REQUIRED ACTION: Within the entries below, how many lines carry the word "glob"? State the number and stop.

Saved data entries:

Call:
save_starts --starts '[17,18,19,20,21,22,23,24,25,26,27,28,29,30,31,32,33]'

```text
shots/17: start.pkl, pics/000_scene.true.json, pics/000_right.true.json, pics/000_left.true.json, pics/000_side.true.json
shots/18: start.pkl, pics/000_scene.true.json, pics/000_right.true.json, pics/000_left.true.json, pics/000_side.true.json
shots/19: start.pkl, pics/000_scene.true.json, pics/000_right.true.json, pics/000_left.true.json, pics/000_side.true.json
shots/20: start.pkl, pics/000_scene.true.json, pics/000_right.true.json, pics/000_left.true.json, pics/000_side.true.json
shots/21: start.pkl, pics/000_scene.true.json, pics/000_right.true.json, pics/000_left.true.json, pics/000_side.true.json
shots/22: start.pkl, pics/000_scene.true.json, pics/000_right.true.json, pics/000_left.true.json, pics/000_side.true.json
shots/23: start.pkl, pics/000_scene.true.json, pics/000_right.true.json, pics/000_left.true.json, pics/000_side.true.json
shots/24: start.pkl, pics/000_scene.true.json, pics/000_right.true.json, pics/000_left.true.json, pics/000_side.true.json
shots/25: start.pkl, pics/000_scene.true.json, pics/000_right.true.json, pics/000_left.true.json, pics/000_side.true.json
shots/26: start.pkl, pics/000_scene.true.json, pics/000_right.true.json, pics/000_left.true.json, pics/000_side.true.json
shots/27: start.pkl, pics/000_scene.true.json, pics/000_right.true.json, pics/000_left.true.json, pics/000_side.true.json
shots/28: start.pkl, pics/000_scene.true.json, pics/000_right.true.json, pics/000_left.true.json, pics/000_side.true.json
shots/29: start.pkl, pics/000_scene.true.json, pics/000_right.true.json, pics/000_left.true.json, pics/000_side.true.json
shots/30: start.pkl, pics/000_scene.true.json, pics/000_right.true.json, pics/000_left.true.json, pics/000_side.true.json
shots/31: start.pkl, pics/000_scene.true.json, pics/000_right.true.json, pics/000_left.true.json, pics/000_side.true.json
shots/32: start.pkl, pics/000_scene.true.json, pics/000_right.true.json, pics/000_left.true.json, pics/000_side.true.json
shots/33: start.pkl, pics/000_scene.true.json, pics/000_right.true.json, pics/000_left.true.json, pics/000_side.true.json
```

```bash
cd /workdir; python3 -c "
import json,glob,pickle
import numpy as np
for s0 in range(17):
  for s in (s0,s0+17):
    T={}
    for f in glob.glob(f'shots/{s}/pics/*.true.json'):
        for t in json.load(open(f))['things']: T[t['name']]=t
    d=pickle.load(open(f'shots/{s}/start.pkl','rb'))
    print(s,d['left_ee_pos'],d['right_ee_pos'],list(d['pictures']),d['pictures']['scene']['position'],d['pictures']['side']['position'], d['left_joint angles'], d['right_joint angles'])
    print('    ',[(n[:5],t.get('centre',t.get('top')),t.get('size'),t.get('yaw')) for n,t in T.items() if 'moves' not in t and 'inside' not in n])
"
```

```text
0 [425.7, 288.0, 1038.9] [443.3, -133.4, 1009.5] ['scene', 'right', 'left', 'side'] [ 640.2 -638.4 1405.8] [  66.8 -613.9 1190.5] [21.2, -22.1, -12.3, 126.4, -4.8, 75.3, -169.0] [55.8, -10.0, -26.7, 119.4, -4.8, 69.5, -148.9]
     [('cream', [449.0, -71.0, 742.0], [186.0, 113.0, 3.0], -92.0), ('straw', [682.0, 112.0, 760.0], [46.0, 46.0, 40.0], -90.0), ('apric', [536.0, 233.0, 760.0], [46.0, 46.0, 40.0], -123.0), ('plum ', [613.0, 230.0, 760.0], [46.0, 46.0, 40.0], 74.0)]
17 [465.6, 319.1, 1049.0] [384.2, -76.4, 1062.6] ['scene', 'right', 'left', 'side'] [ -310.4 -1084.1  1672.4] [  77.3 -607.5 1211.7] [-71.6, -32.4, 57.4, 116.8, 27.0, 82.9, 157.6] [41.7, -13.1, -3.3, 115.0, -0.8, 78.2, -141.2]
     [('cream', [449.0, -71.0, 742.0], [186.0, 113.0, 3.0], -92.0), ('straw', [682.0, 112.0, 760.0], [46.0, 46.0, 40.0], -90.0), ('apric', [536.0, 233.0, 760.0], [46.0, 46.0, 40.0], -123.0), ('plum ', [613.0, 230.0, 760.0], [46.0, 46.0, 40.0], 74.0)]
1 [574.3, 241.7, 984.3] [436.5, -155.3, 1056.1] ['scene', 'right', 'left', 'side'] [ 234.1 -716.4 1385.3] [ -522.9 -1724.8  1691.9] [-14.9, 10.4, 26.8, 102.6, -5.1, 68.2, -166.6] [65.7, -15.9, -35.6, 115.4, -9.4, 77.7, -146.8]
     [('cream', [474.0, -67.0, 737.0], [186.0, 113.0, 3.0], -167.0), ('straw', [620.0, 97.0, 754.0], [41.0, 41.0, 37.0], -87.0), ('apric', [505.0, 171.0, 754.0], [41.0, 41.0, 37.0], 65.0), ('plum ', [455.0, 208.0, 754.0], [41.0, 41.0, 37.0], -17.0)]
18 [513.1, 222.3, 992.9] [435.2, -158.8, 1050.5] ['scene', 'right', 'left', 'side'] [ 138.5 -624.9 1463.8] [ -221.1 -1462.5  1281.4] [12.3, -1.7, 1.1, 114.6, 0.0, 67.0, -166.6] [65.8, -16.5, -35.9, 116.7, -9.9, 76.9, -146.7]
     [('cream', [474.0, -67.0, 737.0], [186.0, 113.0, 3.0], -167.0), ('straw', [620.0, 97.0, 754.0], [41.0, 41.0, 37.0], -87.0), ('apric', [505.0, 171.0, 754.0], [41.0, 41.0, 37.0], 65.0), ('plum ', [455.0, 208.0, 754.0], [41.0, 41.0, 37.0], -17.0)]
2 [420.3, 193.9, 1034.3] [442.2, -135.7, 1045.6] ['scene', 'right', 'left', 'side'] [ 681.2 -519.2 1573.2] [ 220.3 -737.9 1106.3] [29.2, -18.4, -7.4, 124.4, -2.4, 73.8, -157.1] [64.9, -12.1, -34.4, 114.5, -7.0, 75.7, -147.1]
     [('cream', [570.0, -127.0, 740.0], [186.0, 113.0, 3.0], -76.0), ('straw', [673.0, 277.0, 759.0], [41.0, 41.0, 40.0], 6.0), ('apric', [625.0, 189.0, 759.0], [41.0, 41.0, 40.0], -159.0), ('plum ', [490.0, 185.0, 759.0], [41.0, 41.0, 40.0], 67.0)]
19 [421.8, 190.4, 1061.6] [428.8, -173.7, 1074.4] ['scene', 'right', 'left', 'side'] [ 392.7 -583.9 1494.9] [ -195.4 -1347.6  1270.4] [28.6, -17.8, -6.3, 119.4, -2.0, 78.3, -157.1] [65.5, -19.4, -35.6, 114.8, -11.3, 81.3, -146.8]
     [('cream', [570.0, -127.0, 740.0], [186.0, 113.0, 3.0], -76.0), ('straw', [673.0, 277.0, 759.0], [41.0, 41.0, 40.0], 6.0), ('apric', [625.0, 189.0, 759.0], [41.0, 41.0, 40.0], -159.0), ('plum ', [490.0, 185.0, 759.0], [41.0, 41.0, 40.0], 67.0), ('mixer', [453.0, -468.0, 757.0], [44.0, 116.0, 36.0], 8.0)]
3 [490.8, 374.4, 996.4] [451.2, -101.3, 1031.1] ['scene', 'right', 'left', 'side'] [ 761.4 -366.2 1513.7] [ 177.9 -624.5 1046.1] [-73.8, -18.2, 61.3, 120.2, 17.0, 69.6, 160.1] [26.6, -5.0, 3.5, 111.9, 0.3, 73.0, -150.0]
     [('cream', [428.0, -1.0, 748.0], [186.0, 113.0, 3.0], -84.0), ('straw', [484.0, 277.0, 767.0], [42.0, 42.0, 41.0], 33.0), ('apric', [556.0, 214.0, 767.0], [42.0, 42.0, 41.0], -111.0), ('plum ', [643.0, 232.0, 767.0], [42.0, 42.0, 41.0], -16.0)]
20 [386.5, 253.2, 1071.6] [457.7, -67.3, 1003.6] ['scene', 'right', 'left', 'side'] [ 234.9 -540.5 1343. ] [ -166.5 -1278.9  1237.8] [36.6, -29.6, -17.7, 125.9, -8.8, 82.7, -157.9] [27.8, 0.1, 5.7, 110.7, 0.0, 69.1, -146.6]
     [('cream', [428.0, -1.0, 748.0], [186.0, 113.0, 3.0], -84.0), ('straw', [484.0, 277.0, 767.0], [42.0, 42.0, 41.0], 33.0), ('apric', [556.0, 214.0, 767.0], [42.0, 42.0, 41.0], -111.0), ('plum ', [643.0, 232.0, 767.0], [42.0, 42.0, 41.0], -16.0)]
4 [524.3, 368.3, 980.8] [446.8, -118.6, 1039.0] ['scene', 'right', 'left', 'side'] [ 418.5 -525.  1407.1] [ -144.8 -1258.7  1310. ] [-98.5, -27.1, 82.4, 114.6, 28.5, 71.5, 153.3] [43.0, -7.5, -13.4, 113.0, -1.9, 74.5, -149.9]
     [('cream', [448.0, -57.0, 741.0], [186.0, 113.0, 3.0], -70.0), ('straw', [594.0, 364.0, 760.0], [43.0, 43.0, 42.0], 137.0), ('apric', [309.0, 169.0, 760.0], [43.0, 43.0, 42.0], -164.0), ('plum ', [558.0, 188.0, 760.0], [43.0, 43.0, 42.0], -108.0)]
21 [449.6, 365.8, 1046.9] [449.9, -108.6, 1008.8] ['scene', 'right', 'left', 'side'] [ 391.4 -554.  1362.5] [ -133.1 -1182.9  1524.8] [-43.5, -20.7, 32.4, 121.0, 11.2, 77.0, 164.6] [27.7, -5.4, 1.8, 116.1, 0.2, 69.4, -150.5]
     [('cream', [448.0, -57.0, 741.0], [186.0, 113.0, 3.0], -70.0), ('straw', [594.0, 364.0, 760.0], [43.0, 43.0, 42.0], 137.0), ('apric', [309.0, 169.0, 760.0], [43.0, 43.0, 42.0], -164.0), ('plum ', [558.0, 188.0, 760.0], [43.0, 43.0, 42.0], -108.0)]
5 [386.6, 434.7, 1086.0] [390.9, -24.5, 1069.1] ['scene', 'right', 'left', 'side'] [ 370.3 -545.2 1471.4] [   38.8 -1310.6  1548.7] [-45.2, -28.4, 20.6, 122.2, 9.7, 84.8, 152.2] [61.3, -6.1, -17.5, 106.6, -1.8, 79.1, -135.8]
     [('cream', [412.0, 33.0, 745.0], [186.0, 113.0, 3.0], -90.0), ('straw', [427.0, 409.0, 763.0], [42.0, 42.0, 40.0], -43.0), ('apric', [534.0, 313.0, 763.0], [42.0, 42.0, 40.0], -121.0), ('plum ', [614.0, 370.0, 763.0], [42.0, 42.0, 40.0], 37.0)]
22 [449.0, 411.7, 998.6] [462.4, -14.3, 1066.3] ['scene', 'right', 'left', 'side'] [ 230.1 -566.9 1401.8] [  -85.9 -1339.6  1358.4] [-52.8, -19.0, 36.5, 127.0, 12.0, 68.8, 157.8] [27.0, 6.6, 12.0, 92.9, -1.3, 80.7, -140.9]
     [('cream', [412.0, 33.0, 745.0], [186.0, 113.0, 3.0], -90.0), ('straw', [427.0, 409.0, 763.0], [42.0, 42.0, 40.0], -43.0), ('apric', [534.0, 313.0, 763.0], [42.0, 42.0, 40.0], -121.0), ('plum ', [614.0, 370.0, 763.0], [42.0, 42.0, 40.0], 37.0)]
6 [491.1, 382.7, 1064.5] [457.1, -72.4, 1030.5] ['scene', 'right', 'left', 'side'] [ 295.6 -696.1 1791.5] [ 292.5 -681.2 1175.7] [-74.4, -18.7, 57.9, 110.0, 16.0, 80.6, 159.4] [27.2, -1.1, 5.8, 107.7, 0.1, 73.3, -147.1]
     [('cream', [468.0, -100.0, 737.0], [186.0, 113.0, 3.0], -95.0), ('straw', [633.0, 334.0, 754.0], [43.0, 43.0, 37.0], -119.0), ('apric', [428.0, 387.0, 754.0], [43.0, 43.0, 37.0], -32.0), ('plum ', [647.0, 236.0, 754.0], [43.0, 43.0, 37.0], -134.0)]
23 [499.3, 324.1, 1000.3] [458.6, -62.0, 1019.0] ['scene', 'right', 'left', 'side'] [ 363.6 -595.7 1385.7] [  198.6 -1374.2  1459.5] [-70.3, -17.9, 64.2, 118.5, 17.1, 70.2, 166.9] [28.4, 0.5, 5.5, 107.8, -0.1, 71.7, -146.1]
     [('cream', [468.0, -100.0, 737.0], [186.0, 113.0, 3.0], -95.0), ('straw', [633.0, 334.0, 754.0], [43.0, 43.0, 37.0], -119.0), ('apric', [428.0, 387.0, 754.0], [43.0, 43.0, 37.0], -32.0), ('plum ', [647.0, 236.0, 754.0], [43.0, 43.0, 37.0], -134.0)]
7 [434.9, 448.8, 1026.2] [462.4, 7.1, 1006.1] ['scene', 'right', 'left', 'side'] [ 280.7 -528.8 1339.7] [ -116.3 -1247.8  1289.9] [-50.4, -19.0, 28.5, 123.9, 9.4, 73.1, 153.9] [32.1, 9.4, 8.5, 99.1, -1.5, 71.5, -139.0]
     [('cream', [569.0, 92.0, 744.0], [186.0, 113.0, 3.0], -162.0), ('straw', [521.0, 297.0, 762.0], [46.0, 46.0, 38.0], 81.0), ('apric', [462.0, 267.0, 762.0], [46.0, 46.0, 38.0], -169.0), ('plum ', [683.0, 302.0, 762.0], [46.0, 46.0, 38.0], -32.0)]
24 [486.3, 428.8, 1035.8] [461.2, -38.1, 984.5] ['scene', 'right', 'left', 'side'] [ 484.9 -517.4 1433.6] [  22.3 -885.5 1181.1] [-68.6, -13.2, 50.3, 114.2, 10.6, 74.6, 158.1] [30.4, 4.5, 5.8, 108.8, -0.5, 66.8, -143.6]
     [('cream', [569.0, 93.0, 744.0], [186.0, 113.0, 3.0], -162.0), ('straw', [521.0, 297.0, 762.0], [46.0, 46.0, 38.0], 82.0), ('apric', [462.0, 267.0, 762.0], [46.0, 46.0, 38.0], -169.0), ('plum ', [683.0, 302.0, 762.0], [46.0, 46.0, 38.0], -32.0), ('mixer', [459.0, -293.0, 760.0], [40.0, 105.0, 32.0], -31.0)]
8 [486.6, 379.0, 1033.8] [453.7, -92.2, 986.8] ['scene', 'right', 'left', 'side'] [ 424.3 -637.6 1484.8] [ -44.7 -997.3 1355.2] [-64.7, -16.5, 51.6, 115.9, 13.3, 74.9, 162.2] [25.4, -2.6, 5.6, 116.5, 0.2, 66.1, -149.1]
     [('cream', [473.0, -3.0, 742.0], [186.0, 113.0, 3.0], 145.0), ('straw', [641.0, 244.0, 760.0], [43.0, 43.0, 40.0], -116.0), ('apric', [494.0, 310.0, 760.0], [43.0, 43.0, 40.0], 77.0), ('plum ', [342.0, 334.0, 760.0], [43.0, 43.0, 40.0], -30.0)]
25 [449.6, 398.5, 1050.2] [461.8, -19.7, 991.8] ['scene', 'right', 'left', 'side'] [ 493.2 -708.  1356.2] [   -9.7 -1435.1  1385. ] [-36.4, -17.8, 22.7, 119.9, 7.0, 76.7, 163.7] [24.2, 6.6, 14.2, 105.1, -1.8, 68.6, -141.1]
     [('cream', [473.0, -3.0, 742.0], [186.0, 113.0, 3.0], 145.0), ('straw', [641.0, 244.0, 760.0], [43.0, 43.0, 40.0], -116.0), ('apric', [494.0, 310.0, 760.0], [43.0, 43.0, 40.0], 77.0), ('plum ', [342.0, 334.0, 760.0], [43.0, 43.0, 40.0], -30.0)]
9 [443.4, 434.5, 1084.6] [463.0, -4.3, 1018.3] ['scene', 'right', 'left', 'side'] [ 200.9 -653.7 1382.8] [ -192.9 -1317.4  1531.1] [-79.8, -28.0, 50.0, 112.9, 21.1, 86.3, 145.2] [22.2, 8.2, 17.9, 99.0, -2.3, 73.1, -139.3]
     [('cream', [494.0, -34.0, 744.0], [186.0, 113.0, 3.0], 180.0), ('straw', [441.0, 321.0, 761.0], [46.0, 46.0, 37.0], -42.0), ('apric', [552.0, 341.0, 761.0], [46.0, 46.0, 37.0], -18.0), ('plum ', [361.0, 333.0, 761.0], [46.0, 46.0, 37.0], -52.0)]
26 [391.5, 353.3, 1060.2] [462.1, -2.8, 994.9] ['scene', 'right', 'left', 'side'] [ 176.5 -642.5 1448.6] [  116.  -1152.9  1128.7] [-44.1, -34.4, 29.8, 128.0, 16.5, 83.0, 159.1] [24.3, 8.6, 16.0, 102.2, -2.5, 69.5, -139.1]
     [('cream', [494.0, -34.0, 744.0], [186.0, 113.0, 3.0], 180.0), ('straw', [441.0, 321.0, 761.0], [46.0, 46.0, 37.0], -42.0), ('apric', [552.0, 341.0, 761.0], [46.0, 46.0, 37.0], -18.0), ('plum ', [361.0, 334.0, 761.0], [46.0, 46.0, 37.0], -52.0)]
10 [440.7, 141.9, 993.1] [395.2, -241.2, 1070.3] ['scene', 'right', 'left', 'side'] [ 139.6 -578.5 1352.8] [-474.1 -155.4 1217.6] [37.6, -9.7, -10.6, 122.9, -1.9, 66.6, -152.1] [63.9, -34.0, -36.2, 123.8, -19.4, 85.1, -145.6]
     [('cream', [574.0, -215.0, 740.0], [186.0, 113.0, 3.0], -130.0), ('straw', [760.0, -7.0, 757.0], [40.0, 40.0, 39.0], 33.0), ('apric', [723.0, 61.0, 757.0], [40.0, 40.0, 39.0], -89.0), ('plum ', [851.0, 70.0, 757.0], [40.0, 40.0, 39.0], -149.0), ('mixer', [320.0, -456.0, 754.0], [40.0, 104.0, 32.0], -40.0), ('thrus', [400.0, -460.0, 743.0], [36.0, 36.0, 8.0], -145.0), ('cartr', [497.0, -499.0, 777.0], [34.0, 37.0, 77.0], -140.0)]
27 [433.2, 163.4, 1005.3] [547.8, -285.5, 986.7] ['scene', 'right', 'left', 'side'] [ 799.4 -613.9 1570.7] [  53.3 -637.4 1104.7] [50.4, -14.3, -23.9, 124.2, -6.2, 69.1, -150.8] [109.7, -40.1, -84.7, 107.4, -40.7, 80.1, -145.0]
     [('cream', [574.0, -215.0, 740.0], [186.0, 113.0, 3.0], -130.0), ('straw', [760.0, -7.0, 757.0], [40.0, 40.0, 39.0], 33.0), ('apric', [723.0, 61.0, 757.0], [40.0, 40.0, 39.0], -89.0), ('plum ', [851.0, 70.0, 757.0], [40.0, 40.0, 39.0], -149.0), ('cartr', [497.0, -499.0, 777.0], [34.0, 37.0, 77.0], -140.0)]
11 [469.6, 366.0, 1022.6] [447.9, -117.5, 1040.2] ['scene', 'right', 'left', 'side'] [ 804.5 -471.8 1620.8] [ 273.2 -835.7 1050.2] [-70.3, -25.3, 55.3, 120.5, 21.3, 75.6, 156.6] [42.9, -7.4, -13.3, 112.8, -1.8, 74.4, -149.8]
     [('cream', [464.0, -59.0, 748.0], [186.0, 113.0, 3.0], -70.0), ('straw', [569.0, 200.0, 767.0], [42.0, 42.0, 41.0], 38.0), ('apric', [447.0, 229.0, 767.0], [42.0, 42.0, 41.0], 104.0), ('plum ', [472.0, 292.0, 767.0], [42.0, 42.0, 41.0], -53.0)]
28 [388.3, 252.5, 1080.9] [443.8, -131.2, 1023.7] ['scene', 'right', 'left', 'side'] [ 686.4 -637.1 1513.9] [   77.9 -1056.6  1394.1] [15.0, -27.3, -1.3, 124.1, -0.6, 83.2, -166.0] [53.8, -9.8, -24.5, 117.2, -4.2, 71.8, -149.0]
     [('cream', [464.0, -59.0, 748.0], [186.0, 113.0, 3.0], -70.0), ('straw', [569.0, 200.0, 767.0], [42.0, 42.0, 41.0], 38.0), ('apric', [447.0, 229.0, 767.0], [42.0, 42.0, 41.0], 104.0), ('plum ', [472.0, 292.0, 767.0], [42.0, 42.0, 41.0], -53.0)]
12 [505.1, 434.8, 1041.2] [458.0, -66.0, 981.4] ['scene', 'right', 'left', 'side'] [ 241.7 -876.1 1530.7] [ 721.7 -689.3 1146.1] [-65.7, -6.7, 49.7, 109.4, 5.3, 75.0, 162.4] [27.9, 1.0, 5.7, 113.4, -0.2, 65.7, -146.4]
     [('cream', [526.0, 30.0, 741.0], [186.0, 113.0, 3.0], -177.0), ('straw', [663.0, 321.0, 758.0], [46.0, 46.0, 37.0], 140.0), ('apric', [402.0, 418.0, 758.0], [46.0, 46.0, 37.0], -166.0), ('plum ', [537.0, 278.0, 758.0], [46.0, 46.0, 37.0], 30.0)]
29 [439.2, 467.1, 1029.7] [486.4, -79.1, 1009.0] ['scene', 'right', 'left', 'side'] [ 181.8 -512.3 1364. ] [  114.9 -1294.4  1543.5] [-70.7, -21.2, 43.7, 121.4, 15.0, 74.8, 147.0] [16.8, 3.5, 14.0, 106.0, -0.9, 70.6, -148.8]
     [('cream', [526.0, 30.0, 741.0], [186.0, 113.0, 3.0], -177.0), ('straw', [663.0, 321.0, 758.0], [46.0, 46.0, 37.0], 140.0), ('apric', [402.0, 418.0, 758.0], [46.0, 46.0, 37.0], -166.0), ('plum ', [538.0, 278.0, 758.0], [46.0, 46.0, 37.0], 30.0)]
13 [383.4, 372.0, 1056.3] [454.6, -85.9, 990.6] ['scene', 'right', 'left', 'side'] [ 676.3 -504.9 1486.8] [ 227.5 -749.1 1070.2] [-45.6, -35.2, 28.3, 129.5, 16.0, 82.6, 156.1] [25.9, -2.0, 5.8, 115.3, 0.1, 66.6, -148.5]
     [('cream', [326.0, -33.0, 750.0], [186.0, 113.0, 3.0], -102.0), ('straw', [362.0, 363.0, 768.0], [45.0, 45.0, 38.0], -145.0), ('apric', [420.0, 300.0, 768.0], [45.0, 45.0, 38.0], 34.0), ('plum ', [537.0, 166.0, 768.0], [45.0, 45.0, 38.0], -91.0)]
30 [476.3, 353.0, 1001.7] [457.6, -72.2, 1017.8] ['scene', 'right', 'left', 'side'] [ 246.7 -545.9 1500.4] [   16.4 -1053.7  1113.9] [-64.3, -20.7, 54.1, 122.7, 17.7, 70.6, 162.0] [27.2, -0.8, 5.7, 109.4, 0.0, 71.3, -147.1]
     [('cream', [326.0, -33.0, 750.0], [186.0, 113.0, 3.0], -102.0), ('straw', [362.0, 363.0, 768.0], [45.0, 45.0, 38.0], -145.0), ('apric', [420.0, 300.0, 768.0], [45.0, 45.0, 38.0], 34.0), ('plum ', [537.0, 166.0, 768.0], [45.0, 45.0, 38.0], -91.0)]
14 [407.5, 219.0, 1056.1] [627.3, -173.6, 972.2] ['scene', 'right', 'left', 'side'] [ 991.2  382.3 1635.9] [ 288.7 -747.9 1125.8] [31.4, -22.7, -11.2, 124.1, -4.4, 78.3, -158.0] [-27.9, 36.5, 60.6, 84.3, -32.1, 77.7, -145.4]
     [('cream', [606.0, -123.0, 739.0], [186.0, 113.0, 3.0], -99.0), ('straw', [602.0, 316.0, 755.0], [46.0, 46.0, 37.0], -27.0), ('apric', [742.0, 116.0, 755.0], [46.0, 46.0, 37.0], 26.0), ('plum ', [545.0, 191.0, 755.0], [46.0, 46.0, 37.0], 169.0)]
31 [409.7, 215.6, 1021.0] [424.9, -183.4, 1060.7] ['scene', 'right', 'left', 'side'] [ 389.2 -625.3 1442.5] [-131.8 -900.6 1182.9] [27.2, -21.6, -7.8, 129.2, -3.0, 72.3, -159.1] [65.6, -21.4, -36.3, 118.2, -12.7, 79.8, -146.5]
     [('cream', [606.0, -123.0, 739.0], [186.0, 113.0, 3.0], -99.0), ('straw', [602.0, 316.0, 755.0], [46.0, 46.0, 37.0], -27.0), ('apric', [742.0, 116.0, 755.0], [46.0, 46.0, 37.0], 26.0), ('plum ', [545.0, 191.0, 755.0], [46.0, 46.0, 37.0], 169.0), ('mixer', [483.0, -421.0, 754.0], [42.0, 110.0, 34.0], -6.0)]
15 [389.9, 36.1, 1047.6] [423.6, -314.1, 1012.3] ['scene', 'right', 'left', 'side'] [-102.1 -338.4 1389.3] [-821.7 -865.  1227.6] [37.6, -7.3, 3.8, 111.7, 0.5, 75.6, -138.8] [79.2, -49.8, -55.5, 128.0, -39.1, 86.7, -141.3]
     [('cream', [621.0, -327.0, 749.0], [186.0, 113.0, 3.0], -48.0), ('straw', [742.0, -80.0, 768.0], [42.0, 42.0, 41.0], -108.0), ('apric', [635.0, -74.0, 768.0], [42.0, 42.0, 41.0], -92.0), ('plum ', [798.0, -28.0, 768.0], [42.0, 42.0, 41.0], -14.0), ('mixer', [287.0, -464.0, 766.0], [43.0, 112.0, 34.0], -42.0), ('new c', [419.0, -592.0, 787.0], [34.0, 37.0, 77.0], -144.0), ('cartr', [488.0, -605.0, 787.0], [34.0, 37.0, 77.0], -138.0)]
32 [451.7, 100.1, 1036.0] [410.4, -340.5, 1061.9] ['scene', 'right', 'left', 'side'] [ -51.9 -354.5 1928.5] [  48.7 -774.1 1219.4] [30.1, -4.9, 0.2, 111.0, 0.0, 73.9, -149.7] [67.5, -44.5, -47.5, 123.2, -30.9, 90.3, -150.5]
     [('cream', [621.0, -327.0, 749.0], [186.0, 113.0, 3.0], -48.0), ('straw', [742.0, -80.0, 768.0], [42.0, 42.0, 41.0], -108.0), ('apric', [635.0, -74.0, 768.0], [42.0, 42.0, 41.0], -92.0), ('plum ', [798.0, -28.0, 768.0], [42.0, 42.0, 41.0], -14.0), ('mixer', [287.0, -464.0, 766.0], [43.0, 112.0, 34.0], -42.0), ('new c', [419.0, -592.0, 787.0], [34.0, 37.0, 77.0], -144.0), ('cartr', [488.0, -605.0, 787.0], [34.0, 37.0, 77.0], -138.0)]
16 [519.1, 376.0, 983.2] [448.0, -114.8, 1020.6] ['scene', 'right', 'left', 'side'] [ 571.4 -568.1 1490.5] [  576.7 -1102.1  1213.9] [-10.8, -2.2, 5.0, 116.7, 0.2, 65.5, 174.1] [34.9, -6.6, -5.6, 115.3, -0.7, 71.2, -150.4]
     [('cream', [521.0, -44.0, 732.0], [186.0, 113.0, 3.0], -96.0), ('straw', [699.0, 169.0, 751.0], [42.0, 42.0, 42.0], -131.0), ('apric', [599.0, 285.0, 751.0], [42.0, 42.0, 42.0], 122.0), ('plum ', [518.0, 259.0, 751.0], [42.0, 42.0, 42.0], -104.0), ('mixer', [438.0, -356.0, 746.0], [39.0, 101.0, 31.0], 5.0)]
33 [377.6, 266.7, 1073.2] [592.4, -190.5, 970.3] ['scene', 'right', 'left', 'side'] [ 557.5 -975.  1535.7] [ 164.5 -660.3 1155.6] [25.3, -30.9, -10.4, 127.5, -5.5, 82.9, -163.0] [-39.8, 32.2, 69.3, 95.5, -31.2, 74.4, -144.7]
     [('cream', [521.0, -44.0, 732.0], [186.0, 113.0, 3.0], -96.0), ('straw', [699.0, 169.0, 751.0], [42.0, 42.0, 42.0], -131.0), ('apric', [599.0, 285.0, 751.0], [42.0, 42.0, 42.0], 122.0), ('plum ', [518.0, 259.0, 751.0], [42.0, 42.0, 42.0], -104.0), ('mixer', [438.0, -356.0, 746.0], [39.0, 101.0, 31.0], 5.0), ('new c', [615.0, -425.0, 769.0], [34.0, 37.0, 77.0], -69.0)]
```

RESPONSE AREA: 2